Los clubes de consumidores del cannabis están pendientes del próximo pronunciamiento del Supremo sobre este hábito. En Sevilla hay unos 20.

Una puerta cerrada vigilada bajo una cámara de seguridad. Es la entrada al club de consumidores de cannabis Sevikanna. La asociación, localizada cerca del centro de Sevilla, vive días de inquietud. El Tribunal Supremo ha establecido que el consumo de marihuana en una asociación a favor de cannabis debe ser condenada por un delito contra la salud pública. La Sala de lo Penal del Alto Tribunal ha estimado así un recurso de la Fiscalía en contra de la decisión de la Audiencia Provincial de Vizcaya de absolver a cinco miembros de la asociación de estudios y usuarios del cáñamo Ebers. 

Aunque parezca la entrada a un garito controlado por la mafia, en su interior se encuentra un espacio deambiente acogedor. El establecimiento cuenta en su haber con una amplia estancia ocupada por mesas y sillones, un escenario para conciertos y proyecciones, una barra que hace de bar, una zona de juegos con videoconsolas y un dispensario donde los socios pueden retirar su cuota de cannabis. En la última estancia se ubica una sala polivalente que actúa desde biblioteca -grandes estanterías llenas de libros decoran la habitación- hasta sala de estudio. Su principio para poder ejercer está basado en la doctrina del autoconsumo compartido. Una costumbre asentada en los organismos judiciales que en 2014 supuso la absolución en Sevilla del club Medical Weed. Así hizo Sevikanna en su nacimiento hace un año. 

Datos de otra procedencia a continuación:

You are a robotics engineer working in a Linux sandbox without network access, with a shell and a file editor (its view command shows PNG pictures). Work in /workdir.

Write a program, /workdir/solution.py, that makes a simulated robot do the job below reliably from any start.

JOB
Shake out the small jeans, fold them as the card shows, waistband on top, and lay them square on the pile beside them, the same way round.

La sede del club privado, sólo comprendido por socios con capacidad para avalar a un nuevo integrante, es un lugar cerrado y acondicionado, integrado por dos máquinas de ozono y dos extractores de aire que limpian el ambiente constantemente, cuya cantidad máxima que puede retirar un miembro al día es de cinco gramos, máximo que impide la posible compraventa. 

Actualmente lo forman más de 1.000 socios que abonan una cuota anual de 30 euros. Disponen los afiliados de un máximo de 60 gramos de cannabis al mes y cuyo control de consumición está registrado por el propio club que apunta las cantidades retiradas. Para poder satisfacer la demanda de usuarios, el grupo autoproduce su mercancía, y las deposita en el dispensario. “El cultivo está supervisado por un ingeniero agrícola para no crear excedentes”, comentó el secretario de la agrupación, Carlos de la Fuente. 

“Hay personas con 78 años que vienen únicamente a retirar su cuota para poder aliviar aquellos dolores que sufren”, afirmó el responsable, quien añade que para ser asociado la persona debe tener al menos 21 años, considerada por ellos la edad mental apropiada para iniciarse. Un establecimiento aceptado mayoritariamente por los vecinos de la zona. Consumir marihuana no es la única actividad que puede llevarse a cabo en esta organización sin ánimo de lucro, los beneficios son reinvertidos en el mantenimiento y mejora del establecimiento. 

La asociación también lleva a cabo labores sociales y culturales. Cuentan semanalmente convideoconferencias ofrecidas por doctores de medicina, consultas a pacientes para aconsejar y explicar el uso terapéutico del cannabis, conciertos de músicatalleres de repostería y próximamente añadirán actuaciones teatrales, entre otras actividades. También colaboran en la organización de Expocáñamo, feria industrial y medicinal de la planta, celebrada el pasado año en Fibes. 

Una práctica que en la actualidad da empleo a más de seis personas. “Deberían regular el consumo, eso esta claro, pero no pueden prohibir un proyecto destinado a amigos y familiares que fomenta la creación de trabajo”, aseguró De la Fuente, quien agregó que es una industria que debería ser impulsada por las organizaciones estatales y no perseguida. “Andalucía podría verse enriquecida si promoviera el uso industrial del cáñamo”, finalizó el secretario, quien alega que si la condena persiste, difícilmente podrá mantener a sus trabajadores. 

Según los responsables de Sevikanna, “el club es tan sólo uno de los veinte que hay en la provincia de Sevilla, entre ellas se encuentra La Fuma, Club Thc o la Asociación Ramón Santos de Estudios Sobre el Cannabis”. 

Estos clubes ven con inquietud como desaparecerían si la condena del organismo judicial siguiese y crease jurisprudencia. Alegan que no sólo conllevaría el cierre del club y el despido de cientos de trabajadores en toda España, sino que causaría pérdidas económicas de hasta 50.000 euros para aquellos miembros que decidieron acondicionar un local para poner en ejercicio sus hábitos.